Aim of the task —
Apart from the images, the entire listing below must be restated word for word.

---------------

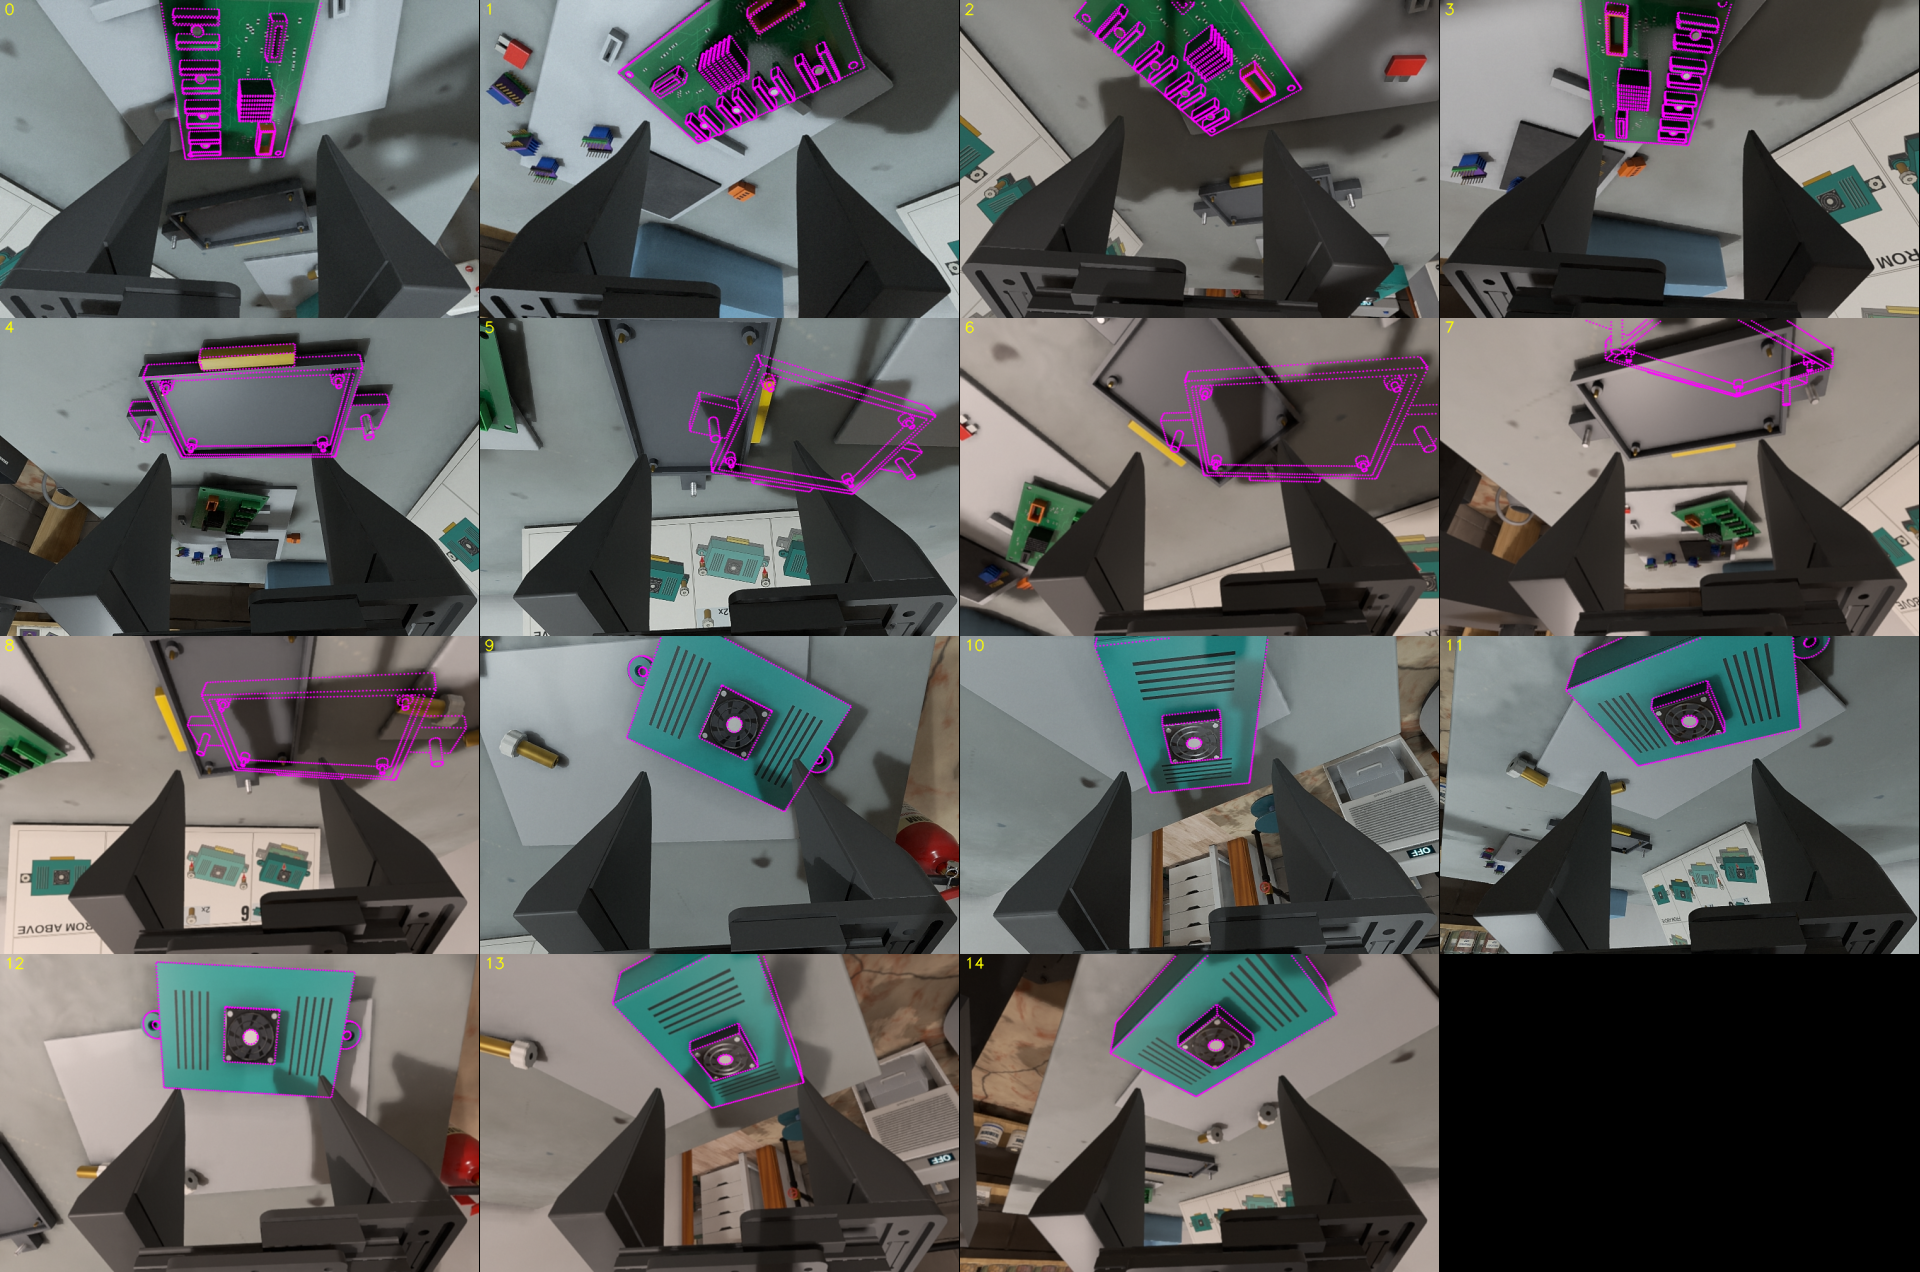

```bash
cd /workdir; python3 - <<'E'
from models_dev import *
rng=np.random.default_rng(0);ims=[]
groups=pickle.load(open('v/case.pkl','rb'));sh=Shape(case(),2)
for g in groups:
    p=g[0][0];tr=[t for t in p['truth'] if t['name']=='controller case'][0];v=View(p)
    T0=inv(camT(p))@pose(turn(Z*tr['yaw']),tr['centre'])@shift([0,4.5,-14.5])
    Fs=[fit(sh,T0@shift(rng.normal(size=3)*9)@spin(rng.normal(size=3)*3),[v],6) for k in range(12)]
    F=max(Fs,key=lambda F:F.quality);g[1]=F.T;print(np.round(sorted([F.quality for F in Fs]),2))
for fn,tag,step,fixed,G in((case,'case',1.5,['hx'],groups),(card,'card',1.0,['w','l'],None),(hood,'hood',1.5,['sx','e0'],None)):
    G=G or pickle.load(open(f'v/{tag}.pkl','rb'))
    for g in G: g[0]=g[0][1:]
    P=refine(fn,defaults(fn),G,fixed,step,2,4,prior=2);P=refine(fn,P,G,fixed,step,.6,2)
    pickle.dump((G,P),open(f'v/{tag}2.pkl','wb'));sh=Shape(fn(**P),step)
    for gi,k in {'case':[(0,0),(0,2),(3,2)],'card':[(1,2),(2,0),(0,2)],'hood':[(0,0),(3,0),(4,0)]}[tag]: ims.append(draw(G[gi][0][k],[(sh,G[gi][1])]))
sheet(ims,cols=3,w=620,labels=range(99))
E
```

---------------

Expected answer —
```bash
cd /workdir; python3 - <<'E'
from models_dev import *
rng=np.random.default_rng(0);ims=[]
groups=pickle.load(open('v/case.pkl','rb'));sh=Shape(case(),2)
for g in groups:
    p=g[0][0];tr=[t for t in p['truth'] if t['name']=='controller case'][0];v=View(p)
    T0=inv(camT(p))@pose(turn(Z*tr['yaw']),tr['centre'])@shift([0,4.5,-14.5])
    Fs=[fit(sh,T0@shift(rng.normal(size=3)*9)@spin(rng.normal(size=3)*3),[v],6) for k in range(12)]
    F=max(Fs,key=lambda F:F.quality);g[1]=F.T;print(np.round(sorted([F.quality for F in Fs]),2))
for fn,tag,step,fixed,G in((case,'case',1.5,['hx'],groups),(card,'card',1.0,['w','l'],None),(hood,'hood',1.5,['sx','e0'],None)):
    G=G or pickle.load(open(f'v/{tag}.pkl','rb'))
    for g in G: g[0]=g[0][1:]
    P=refine(fn,defaults(fn),G,fixed,step,2,4,prior=2);P=refine(fn,P,G,fixed,step,.6,2)
    pickle.dump((G,P),open(f'v/{tag}2.pkl','wb'));sh=Shape(fn(**P),step)
    for gi,k in {'case':[(0,0),(0,2),(3,2)],'card':[(1,2),(2,0),(0,2)],'hood':[(0,0),(3,0),(4,0)]}[tag]: ims.append(draw(G[gi][0][k],[(sh,G[gi][1])]))
sheet(ims,cols=3,w=620,labels=range(99))
E
```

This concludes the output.